Let’s say you’re starting a fleet of non-emergency medical response vehicles. With an aging U.S. population that is wanting to prolong independence and live in their own homes, there is great opportunity in providing rides to and from medical and other appointments. That sounds great! But if gas prices are surging with no end in sight, is now a great time to invest in a business that relies on it? Or perhaps, as a shrewd businessperson, you recognize that it would be timely to invest in electric non-emergency response vehicles (with a garage that provides solar power). Suddenly you’ve taken bad economic timing and made it an economic opportunity.

That said, timing the economic environment can be the scariest variable for many entrepreneurs, who fear committing their collateral to a business just to have the rug pulled out from under them once they get started. And it certainly matters to a business’ profitability prospects.

At the time of this writing (Quarter 4 of 2022), the current economic climate has implications for every type of business imaginable. At first glance, news of major tech companies such as Amazon, Facebook, Lyft, and Twitter announcing hiring freezes or even layoffs appears to be too much for a new tech startup to overcome. But what if you’re looking at it the wrong way? Unemployed talent will make it much easier to find the software developers you need, and being a smaller, agile tech startup in a tumultuous time allows you to adapt much more quickly than a bigger company can.

On the flip side, if you’re selling a final assembled good, supply chain issues and inflationary pressures can impact your bottom line. Meanwhile, as the Fed aggressively combats inflation by raising interest rates, the cost of debt is rising, putting a business loan out of reach for some entrepreneurs.

These are all important considerations, but here at Masterplans, we’ve survived and thrived during a few economic swings now, and we can say with all certainty that starting a business during a recessionary climate can be the best move some people ever make.

The annals of business history are filled with examples of people who were laid off from their corporate jobs during a recession, and who used that moment as an opportunity to take a risk and start that business of their dreams. During recessions, problems abound, and if you can figure out a solution for just one of these problems, you likely have a strong business concept. If you can meet a need, or just give people a spark of joy for an affordable price, this may be the very best opportunity you’ll ever have to start that business, whether it’s a supply chain disrupting tech concept or just a new hot sauce recipe you’ve been perfecting in your kitchen.

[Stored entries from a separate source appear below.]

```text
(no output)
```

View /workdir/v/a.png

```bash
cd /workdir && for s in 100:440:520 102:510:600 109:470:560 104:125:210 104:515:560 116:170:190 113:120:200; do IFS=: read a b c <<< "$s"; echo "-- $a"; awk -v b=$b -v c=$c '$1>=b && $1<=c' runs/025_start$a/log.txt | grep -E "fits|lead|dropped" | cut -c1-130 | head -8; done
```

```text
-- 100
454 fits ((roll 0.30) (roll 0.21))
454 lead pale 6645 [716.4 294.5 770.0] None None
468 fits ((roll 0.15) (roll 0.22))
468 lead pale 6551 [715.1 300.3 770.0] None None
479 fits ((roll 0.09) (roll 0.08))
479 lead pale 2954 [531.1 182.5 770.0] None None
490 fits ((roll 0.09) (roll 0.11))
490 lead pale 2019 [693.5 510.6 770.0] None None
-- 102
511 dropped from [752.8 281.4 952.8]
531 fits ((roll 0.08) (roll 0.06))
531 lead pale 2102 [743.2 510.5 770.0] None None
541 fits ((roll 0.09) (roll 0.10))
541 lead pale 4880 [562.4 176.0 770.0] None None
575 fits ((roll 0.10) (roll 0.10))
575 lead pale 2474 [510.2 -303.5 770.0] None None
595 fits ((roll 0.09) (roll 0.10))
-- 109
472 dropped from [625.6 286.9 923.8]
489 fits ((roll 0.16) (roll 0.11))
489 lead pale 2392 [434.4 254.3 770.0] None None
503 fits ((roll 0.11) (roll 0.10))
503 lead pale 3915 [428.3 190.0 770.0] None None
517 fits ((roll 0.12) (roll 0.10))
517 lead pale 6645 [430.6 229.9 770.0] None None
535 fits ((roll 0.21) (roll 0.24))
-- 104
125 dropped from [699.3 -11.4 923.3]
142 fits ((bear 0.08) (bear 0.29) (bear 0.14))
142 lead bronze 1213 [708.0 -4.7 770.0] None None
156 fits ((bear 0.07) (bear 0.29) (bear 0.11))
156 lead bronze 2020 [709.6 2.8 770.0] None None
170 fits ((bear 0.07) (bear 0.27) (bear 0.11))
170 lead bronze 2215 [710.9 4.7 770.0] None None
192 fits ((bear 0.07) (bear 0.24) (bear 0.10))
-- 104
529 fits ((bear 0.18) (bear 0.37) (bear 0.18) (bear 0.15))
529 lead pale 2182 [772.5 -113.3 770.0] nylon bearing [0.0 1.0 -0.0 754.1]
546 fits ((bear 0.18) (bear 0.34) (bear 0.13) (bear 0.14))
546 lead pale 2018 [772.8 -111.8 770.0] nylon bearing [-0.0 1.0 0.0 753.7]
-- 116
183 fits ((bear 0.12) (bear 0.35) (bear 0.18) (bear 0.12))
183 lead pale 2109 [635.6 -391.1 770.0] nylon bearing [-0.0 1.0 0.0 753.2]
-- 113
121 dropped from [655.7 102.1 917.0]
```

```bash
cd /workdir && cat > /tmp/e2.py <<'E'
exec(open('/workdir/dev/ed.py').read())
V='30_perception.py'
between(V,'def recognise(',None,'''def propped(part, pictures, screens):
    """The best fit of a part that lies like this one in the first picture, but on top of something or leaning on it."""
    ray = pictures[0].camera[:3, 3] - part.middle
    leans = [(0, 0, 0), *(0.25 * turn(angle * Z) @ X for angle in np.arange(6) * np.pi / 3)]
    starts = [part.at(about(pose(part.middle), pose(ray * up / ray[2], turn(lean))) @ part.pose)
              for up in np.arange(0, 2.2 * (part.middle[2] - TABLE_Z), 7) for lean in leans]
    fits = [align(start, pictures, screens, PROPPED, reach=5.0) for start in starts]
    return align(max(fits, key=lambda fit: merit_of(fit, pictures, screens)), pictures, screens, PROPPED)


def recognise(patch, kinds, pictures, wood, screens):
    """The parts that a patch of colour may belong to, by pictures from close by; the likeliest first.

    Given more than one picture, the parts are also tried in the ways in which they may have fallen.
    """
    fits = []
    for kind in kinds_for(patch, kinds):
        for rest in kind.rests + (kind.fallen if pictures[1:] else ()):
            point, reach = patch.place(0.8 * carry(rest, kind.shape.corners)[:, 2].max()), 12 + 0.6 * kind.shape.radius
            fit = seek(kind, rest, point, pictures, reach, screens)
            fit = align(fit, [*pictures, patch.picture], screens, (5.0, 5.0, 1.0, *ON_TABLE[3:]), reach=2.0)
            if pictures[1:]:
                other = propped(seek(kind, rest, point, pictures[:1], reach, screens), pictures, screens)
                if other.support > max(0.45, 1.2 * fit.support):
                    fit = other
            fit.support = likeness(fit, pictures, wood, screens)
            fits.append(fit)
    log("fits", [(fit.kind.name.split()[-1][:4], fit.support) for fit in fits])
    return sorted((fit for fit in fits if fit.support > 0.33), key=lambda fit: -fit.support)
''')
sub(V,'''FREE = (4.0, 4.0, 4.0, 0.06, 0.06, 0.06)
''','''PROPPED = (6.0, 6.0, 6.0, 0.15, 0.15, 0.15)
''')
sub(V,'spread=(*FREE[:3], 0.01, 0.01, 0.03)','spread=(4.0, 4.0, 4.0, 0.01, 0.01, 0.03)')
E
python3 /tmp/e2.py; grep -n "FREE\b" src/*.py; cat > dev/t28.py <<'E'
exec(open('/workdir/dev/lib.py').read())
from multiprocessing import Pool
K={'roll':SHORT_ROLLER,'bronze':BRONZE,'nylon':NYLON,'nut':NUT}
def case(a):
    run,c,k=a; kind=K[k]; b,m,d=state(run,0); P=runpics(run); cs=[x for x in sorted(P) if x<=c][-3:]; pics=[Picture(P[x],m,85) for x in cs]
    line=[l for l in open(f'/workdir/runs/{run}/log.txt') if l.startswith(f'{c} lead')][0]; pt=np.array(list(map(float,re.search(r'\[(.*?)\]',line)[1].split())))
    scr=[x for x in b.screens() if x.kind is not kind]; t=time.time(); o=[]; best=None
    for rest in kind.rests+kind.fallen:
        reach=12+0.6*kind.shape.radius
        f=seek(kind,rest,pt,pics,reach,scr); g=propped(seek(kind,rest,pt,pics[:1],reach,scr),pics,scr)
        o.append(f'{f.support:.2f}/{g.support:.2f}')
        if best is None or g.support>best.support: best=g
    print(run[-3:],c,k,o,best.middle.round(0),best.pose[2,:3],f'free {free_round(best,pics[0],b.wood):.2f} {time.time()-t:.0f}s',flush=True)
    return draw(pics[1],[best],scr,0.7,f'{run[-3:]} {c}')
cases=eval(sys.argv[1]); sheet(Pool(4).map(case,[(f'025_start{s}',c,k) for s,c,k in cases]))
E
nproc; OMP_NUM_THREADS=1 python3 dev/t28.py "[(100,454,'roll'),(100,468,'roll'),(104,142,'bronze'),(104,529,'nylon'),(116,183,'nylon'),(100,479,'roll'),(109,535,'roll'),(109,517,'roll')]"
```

There Will Never Be A “Perfect Time”


The truth is that there will never be a perfect time to start a business. Simply put, as the saying goes, there’s always something. And some of those somethings, like not having saved enough money or not having the support of your family, are perfectly valid reasons to hold off on starting a new business.

Moreover, neither myself nor anyone else has a crystal ball to predict what tomorrow will hold.

All too often, I see people looking for reasons not to start a business rather than reasons why they should. There will always be obstacles, unforeseen events, changes outside of your control. However, that’s what makes entrepreneurs special.

Entrepreneurs have what it takes to turn adversity into opportunity, calamity into invention, lemons into the proverbial lemonade.

I’ve never regretted my decision to launch Masterplans, and being an entrepreneur is the source of my greatest pride (outside my amazing 16-year-old son, who has been by my side every step of the way).

Sure, you can keep waiting for the timing to be “perfect,” but keep in mind that there are other entrepreneurs with similar ideas who are making their right time right now.